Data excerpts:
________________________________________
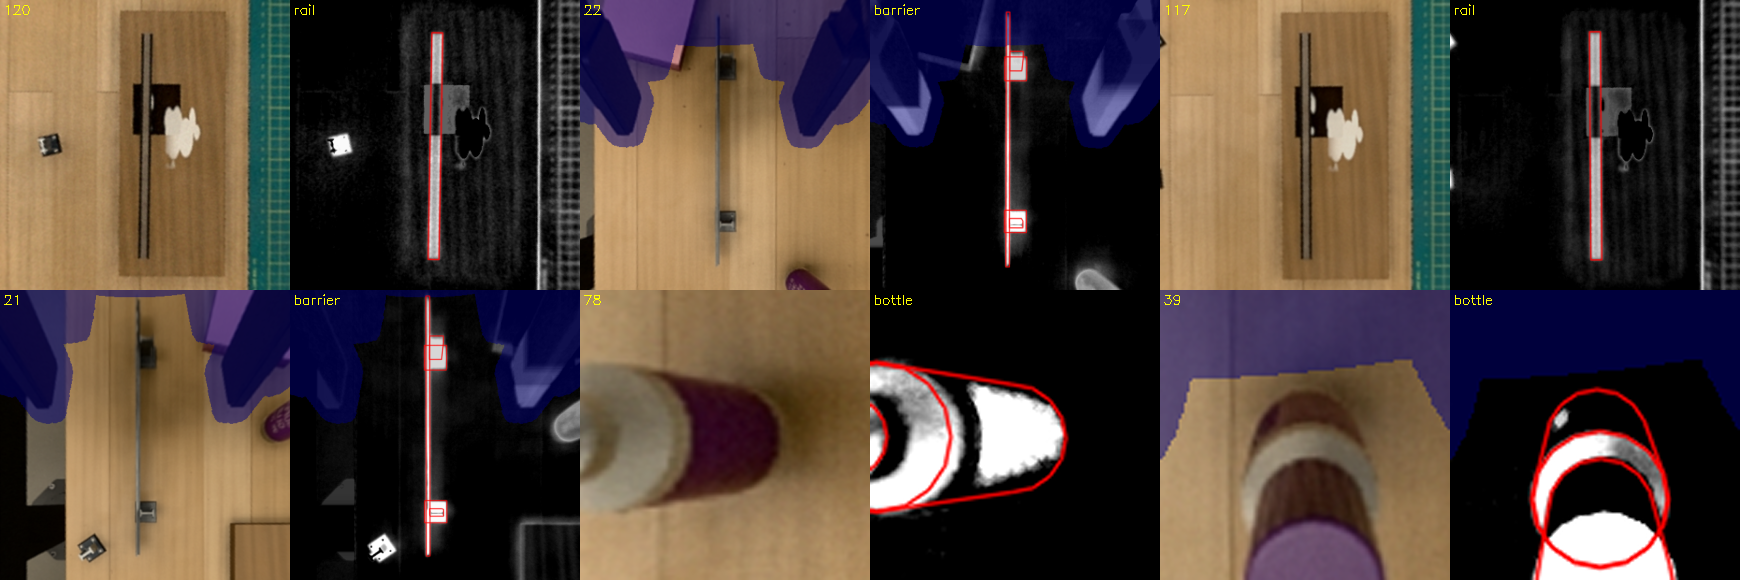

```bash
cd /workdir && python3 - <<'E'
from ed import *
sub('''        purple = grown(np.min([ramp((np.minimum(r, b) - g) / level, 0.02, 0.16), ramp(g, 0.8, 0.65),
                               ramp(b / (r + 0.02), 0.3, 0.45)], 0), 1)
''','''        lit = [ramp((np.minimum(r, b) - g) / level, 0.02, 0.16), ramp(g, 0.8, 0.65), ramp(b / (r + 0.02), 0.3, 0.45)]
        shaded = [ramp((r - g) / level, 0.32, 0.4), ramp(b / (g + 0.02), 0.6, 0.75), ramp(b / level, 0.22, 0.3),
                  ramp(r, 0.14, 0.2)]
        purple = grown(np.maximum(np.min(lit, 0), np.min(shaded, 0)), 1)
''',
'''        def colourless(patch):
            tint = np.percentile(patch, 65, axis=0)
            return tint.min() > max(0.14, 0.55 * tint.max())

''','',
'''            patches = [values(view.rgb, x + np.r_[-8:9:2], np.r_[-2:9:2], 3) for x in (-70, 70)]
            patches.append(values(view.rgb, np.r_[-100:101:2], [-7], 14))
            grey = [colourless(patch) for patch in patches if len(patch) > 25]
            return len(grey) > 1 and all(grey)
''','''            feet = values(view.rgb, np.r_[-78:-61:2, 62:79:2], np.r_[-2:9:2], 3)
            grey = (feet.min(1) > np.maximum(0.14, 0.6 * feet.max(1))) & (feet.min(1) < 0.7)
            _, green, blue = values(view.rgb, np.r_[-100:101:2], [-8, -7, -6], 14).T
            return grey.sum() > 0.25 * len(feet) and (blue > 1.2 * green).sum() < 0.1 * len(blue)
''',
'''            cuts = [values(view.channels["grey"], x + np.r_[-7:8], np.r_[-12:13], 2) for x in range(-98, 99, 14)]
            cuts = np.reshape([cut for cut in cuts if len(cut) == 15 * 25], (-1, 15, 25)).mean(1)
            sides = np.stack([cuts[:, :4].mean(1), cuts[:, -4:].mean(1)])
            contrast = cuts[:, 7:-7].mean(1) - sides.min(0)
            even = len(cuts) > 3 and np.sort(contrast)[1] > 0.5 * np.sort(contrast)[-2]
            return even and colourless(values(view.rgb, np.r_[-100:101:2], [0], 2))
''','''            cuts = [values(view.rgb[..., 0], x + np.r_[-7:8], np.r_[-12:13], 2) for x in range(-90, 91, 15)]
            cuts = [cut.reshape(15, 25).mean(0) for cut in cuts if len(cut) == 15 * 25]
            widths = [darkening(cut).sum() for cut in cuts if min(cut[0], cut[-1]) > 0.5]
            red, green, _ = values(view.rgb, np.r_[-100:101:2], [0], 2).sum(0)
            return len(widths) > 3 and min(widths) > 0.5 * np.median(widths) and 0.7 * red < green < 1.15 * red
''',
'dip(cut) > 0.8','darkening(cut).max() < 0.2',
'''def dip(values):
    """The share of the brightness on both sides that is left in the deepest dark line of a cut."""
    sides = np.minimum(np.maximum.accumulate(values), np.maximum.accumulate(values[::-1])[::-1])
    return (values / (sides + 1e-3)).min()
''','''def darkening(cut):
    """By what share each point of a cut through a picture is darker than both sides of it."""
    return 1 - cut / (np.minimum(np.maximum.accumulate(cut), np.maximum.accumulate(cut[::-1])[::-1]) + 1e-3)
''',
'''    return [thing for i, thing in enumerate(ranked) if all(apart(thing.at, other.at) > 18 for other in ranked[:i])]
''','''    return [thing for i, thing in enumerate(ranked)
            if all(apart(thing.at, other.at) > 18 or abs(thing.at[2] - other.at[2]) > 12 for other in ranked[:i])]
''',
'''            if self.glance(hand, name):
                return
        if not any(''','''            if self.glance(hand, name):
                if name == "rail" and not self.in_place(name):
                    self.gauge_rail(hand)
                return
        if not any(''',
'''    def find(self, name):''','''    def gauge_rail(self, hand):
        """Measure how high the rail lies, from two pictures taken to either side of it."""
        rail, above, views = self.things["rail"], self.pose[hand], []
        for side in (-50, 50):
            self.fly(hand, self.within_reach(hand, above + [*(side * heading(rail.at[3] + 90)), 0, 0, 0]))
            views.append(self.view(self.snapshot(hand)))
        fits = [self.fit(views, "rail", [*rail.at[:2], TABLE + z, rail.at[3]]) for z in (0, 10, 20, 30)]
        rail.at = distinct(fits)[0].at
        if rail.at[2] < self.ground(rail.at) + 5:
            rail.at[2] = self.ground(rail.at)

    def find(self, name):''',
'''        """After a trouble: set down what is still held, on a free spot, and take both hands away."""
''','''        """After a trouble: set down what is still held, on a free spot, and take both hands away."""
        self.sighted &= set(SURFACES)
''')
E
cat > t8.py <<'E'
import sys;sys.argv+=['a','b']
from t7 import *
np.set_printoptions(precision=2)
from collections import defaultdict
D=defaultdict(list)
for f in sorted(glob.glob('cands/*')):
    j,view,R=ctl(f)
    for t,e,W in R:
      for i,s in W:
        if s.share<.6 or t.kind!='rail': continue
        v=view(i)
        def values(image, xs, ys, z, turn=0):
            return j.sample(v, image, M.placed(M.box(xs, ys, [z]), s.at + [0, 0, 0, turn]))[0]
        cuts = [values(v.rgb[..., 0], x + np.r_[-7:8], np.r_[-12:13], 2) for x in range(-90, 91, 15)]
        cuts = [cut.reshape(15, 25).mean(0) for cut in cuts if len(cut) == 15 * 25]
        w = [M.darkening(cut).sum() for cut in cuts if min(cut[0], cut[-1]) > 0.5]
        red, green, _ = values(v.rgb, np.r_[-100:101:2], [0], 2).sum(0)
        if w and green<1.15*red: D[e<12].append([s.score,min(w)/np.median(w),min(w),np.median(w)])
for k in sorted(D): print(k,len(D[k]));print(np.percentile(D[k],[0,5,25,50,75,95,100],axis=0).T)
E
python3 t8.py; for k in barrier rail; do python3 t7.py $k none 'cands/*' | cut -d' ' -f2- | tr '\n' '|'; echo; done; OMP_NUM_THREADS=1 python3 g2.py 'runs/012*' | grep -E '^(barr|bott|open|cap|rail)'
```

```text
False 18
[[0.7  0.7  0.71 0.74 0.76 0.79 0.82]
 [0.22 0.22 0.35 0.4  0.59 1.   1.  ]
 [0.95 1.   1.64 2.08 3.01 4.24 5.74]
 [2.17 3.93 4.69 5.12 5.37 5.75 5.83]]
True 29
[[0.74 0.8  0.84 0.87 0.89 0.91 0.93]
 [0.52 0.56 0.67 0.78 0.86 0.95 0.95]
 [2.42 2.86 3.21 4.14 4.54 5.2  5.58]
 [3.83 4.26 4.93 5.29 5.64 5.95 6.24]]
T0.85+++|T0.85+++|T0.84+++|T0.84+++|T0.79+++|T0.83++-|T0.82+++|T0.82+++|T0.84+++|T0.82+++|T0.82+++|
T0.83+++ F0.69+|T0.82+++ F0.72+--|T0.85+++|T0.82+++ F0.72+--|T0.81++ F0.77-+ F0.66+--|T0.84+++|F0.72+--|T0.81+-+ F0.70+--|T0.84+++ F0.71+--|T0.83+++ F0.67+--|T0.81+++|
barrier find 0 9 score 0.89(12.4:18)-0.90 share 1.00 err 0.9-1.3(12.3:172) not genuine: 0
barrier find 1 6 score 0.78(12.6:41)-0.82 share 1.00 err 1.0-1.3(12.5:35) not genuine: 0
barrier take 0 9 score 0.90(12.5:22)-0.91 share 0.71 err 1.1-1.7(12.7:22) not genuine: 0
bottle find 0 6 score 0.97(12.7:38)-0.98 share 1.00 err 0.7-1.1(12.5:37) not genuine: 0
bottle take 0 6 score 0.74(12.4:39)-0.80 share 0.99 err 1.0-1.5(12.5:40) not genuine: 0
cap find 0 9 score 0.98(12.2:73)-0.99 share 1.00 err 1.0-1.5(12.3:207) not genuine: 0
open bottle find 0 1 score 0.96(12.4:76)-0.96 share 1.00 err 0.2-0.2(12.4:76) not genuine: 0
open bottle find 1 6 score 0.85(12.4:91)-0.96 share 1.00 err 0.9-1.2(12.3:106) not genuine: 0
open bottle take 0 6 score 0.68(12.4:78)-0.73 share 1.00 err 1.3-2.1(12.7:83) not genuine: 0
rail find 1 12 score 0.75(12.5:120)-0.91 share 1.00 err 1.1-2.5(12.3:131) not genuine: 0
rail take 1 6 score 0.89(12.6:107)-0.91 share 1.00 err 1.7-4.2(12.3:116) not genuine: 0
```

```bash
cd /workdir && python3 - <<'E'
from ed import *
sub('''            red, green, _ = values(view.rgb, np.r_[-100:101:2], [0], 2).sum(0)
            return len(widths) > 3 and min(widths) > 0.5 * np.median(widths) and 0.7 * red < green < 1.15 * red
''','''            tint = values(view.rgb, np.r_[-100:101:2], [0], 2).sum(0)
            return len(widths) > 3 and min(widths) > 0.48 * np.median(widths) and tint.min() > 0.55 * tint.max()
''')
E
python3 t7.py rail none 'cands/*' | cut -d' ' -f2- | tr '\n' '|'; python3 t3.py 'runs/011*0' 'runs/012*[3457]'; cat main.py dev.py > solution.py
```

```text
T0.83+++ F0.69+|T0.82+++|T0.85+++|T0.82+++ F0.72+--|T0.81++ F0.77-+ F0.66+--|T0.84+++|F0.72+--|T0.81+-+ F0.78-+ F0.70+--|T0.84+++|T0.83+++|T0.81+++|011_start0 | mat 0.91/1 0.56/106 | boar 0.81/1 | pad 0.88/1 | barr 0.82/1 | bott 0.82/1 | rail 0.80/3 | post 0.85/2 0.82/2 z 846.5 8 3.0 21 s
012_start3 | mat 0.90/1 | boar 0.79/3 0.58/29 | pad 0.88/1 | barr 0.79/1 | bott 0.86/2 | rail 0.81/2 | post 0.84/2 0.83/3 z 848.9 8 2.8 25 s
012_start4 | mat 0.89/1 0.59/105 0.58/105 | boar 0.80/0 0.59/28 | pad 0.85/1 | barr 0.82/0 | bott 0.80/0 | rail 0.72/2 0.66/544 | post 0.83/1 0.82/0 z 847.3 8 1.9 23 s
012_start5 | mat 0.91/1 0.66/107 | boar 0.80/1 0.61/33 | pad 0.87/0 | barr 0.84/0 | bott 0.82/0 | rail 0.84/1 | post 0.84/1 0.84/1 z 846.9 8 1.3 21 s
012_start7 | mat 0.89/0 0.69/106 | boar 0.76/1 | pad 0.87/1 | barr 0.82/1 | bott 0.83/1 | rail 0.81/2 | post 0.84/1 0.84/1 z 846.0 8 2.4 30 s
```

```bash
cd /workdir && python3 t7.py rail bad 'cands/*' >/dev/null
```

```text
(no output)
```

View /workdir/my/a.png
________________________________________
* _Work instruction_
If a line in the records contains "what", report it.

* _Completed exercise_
    """By what share each point of a cut through a picture is darker than both sides of it."""
'''        """After a trouble: set down what is still held, on a free spot, and take both hands away."""
''','''        """After a trouble: set down what is still held, on a free spot, and take both hands away."""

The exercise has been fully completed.